Running has been here all along, quietly saying “nope” to all of that. With every mile, it tells me I am more than enough. I’m ready to listen to it now.
Transitions are so hard & confusing! I’m so grateful that you’re sharing your experience. Sometimes, when “it feels bad,” I’m tempted to believe it’s my fault somehow. You’re such a great example to me, because I can see your accomplishments & talents so clearly. If *you* are going through such a desert of validation, it must just be a part of life!! I will await the next chapter of your story!
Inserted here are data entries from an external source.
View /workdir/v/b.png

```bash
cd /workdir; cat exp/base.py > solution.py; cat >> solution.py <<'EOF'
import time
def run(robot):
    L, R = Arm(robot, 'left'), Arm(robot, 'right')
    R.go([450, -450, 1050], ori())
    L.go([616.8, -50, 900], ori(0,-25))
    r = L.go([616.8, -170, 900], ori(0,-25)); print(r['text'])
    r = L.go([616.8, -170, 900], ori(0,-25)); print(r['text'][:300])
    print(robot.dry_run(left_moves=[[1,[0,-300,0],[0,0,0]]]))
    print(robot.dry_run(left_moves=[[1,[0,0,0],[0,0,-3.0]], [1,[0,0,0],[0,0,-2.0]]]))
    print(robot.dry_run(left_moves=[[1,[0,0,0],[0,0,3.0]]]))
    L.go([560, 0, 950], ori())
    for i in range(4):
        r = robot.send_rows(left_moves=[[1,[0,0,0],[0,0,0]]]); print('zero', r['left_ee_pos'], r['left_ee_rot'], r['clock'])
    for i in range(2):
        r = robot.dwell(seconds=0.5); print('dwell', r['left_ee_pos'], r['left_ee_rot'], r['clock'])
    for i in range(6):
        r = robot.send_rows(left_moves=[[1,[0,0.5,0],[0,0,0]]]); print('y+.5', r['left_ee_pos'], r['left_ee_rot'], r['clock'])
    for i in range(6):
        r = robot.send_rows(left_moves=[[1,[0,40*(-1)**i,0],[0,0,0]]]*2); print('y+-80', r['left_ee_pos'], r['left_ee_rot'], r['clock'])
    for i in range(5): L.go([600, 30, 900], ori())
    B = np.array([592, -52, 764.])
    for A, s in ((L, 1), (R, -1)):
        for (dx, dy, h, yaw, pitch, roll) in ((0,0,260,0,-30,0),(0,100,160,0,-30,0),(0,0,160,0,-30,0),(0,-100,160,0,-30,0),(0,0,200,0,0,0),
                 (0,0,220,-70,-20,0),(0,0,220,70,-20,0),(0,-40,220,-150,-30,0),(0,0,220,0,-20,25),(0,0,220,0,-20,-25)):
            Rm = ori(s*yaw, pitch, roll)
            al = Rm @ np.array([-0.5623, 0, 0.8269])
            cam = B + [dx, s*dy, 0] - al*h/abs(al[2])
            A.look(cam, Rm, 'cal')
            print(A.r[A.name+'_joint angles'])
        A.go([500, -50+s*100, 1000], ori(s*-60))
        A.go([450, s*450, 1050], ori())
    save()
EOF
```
This is a beautiful piece. You have a beautiful family and congrats on the PR. To be able to speak a language, especially Italian is wonderful! I, too, am facing a transition in my career and at my age, feel like I should know what I want to do when I grow up. However, it doesnt work that way! It’s always a learning process but one thing I know, you’re a smart, gifted and amazing person. Keep pushing and you will find your place!
I feel so many parallels with your story. I recently earned my master’s degree with the idea that I will work in higher ed, but after a year of applying and interviewing, I’m still unemployed. Feeling the pressure to make this investment start paying off. Feeling the sting of repeated rejection, even from jobs I don’t really want. It’s tough to hear that unemployment is going down, for the country, but not for me… Training for my first Olympic Tri with the TLAM club has been a lifeline to staying focused on something I am successful at. Something that doesn’t require validation from anyone else. Thanks for your essay. A reminder that I’m not alone.
So much of your story resonates with me. My daughters were born while I earned my graduate degrees. I went to class to grade final presentations the day after my second daughter was born. For my 30th birthday I turned in the final draft of my dissertation. For my 40th birthday I ran the Big Sur marathon and qualified for Boston. When my career path started going in unexpected directions I channeled a lot of energy into my running. It was the one thing I could plan and control. I rarely comment but just wanted to encourage you to be more wise than I’ve been as my personal identity shifted from being an academic to being a runner. After Boston I had only 20% mobility in my lower back. When my identity became tied to running, I stopped listening to my body and pushed through the pain so I could achieve my goals. I’m working with an amazing physical therapist who’s made it possible for me to run pain free again. And I’ve started doing triathlons to cross train and balance things out more. The thing I’m still working on is believing I’m enough, no matter what my pace is or where my career goes. Brene Brown’s books are helping with that though. Happy running!
Your story is sincere and well-written. Best of luck to you. Thank you for sharing. I am making a huge change in my career and feel very scared at times. So every bit of anyone else’y similar experience is very supporting for me. I don’t have time to run now as much as I would like but I am still a runner!
Just a quick note from a fellow academic, to say IT IS NOT YOU!!! Higher ed is changing and it is a big systemic economic thing. Thanks for sharing your story, and good luck in your new path.
Thank you, dear Sarah and darling Ros, for my birthday present. I’m just sorry that I left it open as a tab in Chrome for like 2 weeks before reading it. I’m so proud of you every day. I want to be you when I grow up. And I REALLY want to hug Ros again, read books with her, sing songs, etc. Congrats on the house, the PR, getting to mow your own lawn, and listening to the GOOD that is within you. Many hugs.